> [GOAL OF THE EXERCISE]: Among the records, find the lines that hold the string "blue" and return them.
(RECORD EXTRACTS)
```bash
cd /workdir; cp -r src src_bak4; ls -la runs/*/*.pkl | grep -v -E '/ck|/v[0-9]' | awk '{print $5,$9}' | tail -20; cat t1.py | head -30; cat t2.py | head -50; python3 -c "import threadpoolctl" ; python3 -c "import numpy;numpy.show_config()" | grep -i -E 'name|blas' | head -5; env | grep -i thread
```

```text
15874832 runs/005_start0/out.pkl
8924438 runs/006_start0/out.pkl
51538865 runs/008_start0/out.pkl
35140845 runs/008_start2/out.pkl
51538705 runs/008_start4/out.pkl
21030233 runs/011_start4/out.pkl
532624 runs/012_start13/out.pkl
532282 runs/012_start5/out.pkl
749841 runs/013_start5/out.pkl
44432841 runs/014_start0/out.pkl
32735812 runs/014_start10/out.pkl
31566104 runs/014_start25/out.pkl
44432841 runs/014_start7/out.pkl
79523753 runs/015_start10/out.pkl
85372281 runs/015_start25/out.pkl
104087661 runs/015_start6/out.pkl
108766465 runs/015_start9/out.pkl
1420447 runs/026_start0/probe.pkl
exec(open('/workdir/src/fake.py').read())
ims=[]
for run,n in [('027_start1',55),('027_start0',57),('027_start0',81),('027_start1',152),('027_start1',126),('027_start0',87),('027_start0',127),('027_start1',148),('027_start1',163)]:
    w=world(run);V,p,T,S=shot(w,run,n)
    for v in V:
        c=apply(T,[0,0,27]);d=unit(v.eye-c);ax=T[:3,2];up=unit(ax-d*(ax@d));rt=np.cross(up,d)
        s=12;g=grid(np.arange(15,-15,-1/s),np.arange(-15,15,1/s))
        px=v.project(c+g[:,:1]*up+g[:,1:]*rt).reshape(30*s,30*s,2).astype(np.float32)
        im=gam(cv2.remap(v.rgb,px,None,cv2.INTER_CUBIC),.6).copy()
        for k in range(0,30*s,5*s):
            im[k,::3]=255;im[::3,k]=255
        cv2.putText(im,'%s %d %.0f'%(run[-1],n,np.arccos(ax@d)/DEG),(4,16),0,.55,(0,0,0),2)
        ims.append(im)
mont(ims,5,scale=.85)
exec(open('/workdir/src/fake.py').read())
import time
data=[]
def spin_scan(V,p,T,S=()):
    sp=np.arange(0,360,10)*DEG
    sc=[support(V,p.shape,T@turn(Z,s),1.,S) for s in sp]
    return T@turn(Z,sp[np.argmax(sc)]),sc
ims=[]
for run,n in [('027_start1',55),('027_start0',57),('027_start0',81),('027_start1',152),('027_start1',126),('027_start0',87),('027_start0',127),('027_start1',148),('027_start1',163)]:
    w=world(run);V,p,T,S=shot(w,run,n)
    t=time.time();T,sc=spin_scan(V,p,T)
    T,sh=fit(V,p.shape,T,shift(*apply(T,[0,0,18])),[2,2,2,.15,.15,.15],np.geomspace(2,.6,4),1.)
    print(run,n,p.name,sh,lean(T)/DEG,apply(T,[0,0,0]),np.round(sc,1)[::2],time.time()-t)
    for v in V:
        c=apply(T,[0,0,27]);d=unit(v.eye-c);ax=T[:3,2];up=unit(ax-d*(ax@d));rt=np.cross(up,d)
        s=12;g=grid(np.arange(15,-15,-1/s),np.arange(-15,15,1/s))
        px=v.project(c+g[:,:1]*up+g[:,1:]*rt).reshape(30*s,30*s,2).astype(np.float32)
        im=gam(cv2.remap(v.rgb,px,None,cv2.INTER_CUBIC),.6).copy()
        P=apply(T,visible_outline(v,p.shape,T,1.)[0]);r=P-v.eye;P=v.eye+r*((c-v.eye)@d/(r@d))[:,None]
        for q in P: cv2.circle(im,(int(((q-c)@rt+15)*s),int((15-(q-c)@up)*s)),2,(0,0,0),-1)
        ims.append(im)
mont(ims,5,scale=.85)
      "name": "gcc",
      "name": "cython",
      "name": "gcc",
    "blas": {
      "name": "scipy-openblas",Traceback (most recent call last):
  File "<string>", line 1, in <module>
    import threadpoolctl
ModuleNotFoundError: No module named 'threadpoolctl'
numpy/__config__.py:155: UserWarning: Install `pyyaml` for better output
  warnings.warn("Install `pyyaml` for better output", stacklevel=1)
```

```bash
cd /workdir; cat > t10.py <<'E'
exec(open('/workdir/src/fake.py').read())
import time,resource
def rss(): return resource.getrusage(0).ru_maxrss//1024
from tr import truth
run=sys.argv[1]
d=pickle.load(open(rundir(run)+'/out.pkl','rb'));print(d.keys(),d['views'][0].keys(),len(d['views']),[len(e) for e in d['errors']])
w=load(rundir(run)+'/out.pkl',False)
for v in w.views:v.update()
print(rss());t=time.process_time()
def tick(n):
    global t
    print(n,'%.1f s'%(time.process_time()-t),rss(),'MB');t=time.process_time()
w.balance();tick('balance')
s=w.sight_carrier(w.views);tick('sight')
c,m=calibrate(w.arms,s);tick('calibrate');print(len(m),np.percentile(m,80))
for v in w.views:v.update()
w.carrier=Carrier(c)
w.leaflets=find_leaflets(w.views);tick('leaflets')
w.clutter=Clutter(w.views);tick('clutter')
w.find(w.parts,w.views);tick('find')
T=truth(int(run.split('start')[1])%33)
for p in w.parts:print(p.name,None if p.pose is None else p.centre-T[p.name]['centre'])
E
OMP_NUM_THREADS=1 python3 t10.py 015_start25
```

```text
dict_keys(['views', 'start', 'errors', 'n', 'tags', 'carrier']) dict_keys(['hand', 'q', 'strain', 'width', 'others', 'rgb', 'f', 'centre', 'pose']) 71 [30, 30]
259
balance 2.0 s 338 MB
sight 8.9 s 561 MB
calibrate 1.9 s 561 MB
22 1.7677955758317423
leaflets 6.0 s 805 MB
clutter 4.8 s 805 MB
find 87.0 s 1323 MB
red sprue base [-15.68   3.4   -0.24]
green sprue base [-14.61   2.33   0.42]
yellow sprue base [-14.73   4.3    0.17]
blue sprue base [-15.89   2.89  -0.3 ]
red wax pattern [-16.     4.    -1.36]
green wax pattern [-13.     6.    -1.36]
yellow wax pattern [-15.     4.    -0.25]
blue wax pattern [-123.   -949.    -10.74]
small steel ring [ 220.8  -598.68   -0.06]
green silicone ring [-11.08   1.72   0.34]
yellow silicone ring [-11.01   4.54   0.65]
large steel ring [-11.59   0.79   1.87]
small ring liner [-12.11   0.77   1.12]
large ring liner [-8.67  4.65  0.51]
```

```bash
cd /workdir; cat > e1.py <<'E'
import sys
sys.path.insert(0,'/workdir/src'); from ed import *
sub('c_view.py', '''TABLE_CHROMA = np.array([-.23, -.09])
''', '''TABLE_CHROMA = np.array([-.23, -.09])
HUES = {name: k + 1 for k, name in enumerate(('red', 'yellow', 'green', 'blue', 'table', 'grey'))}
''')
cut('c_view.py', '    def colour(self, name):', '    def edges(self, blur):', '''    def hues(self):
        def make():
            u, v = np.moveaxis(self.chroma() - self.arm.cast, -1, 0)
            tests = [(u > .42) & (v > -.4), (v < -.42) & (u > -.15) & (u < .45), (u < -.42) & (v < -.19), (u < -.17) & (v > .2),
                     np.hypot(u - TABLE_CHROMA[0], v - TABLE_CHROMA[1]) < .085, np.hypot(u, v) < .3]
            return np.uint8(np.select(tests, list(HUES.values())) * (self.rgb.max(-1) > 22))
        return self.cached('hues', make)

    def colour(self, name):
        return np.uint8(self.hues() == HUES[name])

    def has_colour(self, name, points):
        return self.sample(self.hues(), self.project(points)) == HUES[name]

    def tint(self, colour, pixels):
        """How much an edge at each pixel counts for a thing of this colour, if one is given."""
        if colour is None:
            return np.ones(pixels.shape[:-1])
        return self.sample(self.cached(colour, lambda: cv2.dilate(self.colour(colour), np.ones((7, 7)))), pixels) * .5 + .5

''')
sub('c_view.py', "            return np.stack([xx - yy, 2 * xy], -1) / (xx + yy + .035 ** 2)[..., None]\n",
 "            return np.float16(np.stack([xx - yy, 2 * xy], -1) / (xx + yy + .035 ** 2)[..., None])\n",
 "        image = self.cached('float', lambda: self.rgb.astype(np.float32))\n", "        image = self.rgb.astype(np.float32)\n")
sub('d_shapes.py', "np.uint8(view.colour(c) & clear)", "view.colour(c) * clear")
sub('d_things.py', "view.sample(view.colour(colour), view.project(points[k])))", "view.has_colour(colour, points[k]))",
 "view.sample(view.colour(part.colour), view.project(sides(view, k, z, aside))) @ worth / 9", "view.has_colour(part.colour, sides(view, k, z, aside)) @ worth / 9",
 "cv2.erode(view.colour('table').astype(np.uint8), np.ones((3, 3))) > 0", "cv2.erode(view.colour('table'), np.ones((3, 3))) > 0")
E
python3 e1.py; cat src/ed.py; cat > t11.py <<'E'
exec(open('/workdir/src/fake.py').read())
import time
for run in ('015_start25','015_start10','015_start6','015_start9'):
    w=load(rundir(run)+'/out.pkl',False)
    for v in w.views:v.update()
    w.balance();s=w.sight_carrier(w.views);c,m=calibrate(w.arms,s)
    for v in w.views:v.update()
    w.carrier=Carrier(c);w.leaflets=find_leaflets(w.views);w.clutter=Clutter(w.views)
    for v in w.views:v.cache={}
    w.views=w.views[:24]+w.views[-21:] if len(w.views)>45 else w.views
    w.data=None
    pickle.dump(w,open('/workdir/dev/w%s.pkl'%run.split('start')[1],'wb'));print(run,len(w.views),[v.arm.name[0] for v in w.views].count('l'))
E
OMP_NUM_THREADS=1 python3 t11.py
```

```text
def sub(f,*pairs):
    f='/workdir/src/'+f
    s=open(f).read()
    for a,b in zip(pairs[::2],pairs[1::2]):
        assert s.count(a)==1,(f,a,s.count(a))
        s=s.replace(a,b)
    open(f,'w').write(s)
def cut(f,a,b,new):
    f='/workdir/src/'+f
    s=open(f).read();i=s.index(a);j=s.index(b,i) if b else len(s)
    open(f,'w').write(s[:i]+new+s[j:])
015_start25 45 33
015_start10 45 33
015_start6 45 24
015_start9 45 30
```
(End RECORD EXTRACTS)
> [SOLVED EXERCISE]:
blue sprue base [-15.89   2.89  -0.3 ]
blue wax pattern [-123.   -949.    -10.74]
HUES = {name: k + 1 for k, name in enumerate(('red', 'yellow', 'green', 'blue', 'table', 'grey'))}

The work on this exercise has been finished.